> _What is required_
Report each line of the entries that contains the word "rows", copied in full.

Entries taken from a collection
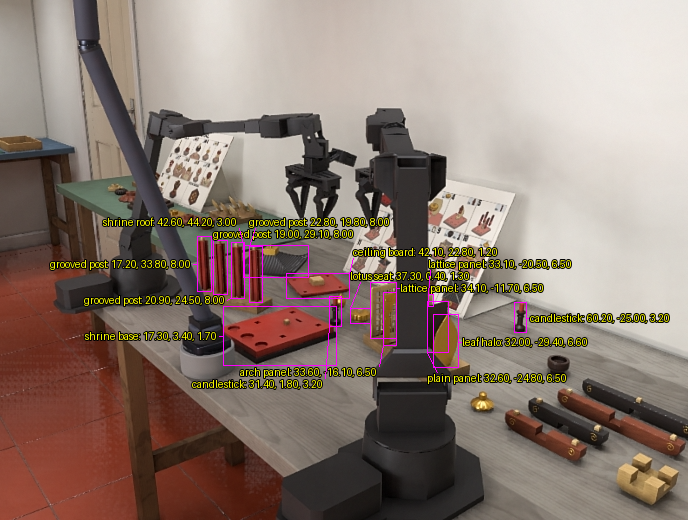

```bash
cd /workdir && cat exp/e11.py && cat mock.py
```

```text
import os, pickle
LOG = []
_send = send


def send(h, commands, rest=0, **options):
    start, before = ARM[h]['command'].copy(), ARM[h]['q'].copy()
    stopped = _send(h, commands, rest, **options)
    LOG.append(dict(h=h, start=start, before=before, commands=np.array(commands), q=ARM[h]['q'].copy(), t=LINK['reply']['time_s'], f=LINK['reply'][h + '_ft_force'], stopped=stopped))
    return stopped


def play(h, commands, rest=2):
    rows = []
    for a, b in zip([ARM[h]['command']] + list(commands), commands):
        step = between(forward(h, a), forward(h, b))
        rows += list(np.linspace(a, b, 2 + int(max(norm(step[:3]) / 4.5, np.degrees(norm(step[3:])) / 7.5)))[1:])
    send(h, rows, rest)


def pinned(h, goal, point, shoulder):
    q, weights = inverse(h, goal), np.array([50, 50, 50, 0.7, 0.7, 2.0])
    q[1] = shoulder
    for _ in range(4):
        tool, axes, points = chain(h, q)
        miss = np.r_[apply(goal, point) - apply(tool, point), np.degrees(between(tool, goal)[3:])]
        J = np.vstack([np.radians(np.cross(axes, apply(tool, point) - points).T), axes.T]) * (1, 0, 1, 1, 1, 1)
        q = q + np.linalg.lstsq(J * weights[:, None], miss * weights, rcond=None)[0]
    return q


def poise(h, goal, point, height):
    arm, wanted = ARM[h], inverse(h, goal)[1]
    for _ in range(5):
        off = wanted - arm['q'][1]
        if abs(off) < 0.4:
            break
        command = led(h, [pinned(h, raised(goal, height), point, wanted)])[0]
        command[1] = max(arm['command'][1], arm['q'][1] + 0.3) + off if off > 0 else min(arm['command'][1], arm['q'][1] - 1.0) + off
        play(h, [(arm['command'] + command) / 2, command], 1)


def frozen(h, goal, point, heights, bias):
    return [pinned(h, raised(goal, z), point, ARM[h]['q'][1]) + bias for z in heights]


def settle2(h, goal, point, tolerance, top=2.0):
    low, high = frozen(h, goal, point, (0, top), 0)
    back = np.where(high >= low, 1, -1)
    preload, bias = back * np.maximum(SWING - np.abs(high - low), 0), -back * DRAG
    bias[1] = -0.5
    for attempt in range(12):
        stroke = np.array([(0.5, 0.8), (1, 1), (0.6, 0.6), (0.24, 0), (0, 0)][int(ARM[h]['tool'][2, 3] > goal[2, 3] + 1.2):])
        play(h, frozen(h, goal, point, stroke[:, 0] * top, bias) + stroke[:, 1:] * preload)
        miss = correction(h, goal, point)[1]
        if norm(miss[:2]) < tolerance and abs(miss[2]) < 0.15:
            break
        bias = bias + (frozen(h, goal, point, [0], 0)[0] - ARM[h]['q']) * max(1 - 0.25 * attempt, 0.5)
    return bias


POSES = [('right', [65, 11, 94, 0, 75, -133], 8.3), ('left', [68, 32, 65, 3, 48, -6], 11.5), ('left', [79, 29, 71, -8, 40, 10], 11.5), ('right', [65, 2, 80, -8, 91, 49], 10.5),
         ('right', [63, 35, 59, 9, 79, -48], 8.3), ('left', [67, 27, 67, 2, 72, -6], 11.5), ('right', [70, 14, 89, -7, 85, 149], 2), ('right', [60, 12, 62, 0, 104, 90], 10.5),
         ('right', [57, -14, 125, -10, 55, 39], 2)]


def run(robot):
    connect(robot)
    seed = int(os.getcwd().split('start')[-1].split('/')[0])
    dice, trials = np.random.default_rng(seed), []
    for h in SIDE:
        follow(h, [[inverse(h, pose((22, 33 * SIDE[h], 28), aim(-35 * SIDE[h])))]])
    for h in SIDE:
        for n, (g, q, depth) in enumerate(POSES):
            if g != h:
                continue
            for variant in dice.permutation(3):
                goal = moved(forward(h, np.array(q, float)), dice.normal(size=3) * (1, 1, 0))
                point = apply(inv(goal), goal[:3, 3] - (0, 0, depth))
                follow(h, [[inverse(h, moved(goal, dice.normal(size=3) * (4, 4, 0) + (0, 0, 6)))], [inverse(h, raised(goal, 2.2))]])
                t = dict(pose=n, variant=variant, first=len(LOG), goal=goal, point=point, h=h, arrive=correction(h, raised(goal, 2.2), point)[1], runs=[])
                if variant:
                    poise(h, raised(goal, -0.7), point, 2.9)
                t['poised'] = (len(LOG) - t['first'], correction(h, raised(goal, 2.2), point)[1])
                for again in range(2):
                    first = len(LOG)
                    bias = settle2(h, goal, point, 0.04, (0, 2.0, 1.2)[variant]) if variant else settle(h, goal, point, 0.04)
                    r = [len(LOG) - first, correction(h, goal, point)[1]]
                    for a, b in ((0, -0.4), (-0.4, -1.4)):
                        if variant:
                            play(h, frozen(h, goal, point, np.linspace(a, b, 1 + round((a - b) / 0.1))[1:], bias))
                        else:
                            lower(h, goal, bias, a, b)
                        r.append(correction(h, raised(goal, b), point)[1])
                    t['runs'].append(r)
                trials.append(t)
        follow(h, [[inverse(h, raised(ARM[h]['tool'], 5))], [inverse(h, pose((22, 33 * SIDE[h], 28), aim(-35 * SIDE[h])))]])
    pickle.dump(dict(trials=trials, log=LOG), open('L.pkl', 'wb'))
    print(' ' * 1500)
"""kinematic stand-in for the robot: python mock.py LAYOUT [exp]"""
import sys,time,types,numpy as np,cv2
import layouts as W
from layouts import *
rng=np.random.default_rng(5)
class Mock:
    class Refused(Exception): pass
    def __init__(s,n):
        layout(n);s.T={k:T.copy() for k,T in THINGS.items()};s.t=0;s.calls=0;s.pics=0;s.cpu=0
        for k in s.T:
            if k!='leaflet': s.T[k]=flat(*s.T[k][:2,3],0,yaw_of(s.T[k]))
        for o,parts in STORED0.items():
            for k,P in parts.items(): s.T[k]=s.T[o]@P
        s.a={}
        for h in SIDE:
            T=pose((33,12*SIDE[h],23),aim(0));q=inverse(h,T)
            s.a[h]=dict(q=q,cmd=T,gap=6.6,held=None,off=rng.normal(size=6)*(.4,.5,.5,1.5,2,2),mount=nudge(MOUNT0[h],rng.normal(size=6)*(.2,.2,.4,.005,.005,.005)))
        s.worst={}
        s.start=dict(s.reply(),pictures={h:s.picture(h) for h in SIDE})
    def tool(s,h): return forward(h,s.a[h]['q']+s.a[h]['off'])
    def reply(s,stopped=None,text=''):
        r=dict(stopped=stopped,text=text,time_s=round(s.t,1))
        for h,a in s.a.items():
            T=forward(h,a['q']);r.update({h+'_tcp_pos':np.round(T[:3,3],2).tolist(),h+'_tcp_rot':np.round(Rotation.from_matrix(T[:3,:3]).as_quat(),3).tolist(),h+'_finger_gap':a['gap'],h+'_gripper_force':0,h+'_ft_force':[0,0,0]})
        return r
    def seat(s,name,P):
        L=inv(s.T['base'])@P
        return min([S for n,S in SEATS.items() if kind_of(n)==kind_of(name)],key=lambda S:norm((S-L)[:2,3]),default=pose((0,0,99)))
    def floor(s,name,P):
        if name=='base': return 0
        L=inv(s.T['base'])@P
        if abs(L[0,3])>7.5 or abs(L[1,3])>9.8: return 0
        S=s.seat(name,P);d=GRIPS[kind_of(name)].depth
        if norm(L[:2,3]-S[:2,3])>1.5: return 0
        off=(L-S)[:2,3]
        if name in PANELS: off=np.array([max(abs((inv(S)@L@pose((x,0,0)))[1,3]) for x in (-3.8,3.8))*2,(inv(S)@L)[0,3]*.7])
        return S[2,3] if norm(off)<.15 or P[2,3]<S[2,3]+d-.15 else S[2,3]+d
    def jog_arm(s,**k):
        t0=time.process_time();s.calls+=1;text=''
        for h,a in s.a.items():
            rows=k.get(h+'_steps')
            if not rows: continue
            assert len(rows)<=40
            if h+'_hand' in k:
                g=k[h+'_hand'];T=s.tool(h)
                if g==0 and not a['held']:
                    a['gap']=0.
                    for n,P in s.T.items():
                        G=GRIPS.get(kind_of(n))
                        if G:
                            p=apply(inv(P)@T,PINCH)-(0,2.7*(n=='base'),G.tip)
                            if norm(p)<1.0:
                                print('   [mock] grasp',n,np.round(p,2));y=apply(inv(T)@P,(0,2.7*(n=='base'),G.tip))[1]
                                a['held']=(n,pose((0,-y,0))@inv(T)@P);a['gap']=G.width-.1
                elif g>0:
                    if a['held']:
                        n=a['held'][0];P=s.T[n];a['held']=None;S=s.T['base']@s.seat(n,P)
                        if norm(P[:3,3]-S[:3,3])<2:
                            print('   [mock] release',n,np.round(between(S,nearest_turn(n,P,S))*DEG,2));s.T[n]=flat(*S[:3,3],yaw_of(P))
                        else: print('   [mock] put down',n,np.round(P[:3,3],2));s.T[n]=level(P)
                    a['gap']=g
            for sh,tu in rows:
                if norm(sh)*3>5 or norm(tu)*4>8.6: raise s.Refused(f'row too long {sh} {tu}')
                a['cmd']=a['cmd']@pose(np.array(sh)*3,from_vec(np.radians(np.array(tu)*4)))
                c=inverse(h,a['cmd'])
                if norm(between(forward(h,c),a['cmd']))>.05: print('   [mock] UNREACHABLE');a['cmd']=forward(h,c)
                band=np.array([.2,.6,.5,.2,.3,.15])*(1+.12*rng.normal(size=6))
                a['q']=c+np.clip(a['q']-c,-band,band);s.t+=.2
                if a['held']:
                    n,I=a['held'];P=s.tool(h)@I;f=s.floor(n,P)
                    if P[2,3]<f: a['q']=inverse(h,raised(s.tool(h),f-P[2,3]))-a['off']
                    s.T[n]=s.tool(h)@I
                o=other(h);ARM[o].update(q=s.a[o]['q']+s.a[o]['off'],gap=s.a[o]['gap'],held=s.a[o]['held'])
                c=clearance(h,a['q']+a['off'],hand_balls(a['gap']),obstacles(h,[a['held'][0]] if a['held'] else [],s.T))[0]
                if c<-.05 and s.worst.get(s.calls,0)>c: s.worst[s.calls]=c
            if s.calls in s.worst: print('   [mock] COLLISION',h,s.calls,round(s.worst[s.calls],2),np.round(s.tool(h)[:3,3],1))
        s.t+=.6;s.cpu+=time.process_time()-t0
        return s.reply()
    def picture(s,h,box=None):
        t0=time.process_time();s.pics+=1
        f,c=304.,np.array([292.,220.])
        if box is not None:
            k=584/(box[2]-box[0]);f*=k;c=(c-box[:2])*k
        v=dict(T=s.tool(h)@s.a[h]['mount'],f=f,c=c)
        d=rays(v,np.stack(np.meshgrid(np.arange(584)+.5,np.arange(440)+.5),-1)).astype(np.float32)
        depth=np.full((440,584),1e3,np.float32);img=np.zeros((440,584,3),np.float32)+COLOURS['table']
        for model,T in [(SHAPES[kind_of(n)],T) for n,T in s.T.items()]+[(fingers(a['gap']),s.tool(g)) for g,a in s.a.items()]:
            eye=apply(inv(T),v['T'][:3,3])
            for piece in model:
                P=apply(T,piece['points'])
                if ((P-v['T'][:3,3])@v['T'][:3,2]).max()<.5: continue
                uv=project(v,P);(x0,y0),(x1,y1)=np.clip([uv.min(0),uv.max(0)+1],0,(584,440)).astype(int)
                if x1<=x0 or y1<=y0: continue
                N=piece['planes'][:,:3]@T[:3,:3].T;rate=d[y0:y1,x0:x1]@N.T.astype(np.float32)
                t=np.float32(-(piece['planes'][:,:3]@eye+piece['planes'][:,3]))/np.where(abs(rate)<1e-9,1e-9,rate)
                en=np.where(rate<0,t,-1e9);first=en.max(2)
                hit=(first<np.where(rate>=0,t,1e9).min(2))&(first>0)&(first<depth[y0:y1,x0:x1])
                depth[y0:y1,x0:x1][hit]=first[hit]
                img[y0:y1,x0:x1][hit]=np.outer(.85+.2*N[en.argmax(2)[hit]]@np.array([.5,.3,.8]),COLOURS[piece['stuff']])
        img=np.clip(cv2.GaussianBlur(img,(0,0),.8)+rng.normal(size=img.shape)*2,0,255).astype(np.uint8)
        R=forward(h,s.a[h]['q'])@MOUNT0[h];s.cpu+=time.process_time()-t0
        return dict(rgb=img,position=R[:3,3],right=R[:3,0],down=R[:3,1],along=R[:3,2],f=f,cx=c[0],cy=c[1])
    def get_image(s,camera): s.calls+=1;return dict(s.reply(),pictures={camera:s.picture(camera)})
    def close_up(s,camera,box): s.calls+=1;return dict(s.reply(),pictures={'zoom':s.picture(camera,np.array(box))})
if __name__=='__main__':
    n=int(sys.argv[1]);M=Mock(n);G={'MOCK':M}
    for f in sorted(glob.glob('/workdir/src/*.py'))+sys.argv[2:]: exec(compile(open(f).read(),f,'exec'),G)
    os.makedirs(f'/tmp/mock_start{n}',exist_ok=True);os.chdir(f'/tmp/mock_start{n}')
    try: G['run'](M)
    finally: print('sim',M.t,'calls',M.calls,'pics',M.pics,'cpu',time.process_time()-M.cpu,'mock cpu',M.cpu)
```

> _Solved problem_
    rows = []
        rows += list(np.linspace(a, b, 2 + int(max(norm(step[:3]) / 4.5, np.degrees(norm(step[3:])) / 7.5)))[1:])
    send(h, rows, rest)
            rows=k.get(h+'_steps')
            if not rows: continue
            assert len(rows)<=40
            for sh,tu in rows:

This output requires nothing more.